The default accuracy setting in the scale-bar panel is 0.001m, and this is sufficient for our purposes. Ideally, two scale bars are used in each model to have error control and redundancy. 

Post-processing

This mesh is so high resolution it is too much data for most computers to render in realtime, so each mesh is converted to a pointcloud in Cloudcompare to enable postprocessing. Besides the RGB textured models, we use Cloudcompare to create a “depth-map”, also sometimes known as a morphological residual model.
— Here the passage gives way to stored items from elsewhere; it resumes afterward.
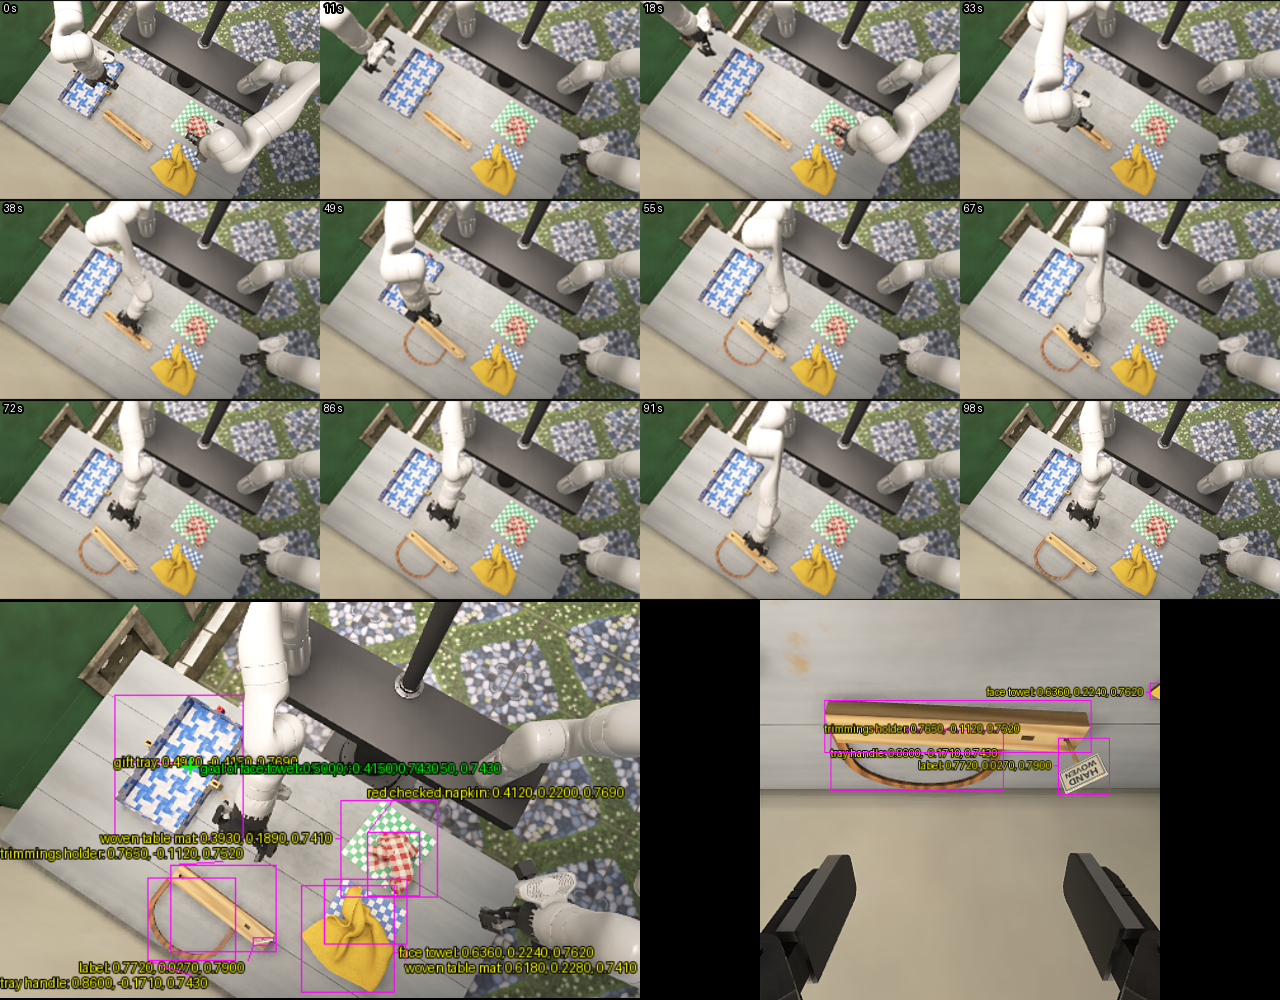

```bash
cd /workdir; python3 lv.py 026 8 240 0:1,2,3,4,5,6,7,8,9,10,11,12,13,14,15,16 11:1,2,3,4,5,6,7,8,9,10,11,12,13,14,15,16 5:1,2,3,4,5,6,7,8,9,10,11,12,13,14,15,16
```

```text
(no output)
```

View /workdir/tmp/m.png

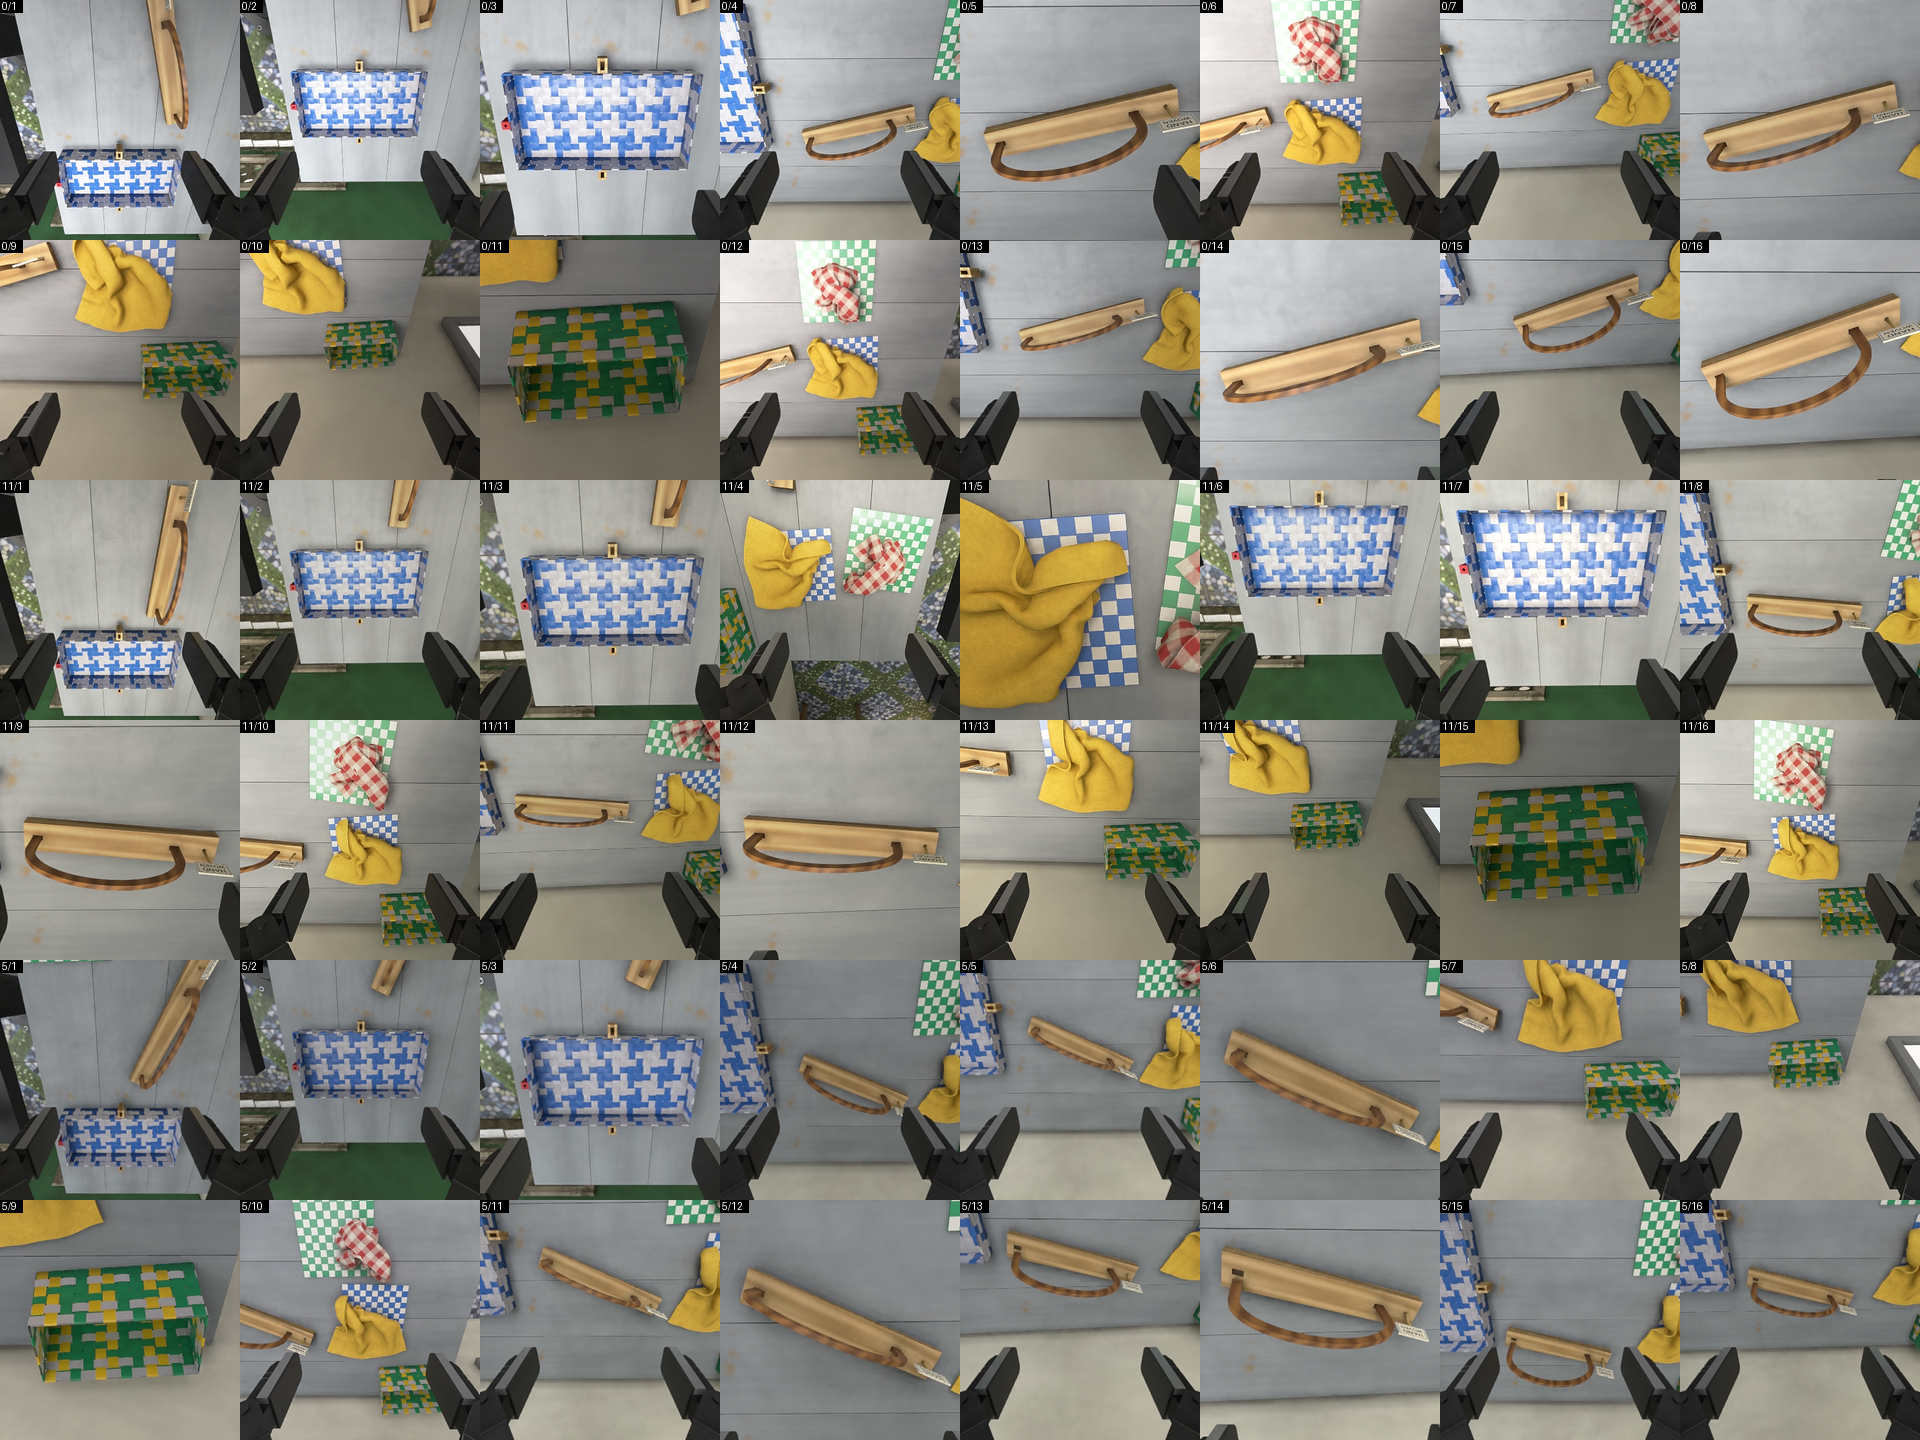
This technique is similar to the one used by Potter and Horn, though processed solely within Cloudcompare. 

Two final pointclouds are created for the 3Dhop visualization for each stone; the RGB vertex coloured model and an optimized depth map model where the greyscale values are baked as vertex colours. 


Results

Achieving metric-grade photogrammetry results is not easy, and even with the best theoretical methods there will always be difficulties achieving ideal results in the field. 

The photogrammetric accuracy averaged 0.4px across the projects, giving us an average project accuracy of 0.06mm at a resolution of 0.075mm. When two scale bars are used, scaling the model with two scale distances in each planimetric axis, the mean scaling error across 100 different projects is 0.0195mm and the standard deviation is 0.0128.

    
How to view models on the database


Raw data

The file structure includes 4 folders:

Agisoft – The Agisoft metashape files are here including the processing report
PLY – The ultra-high (full resolution) PLY mesh is here, as well as the vertices file that is presented in the database 3D viewer.
DNG – The raw DNG images
JPG – The JPG images that were used to generate the 3D model since the DNGs are too heavy. 

How to use the downloadable 3D data

The image files can be used with any photogrammetric processing software. The most important information you need is the scale bar information stated above, but it is also stored in a readme file in each folder.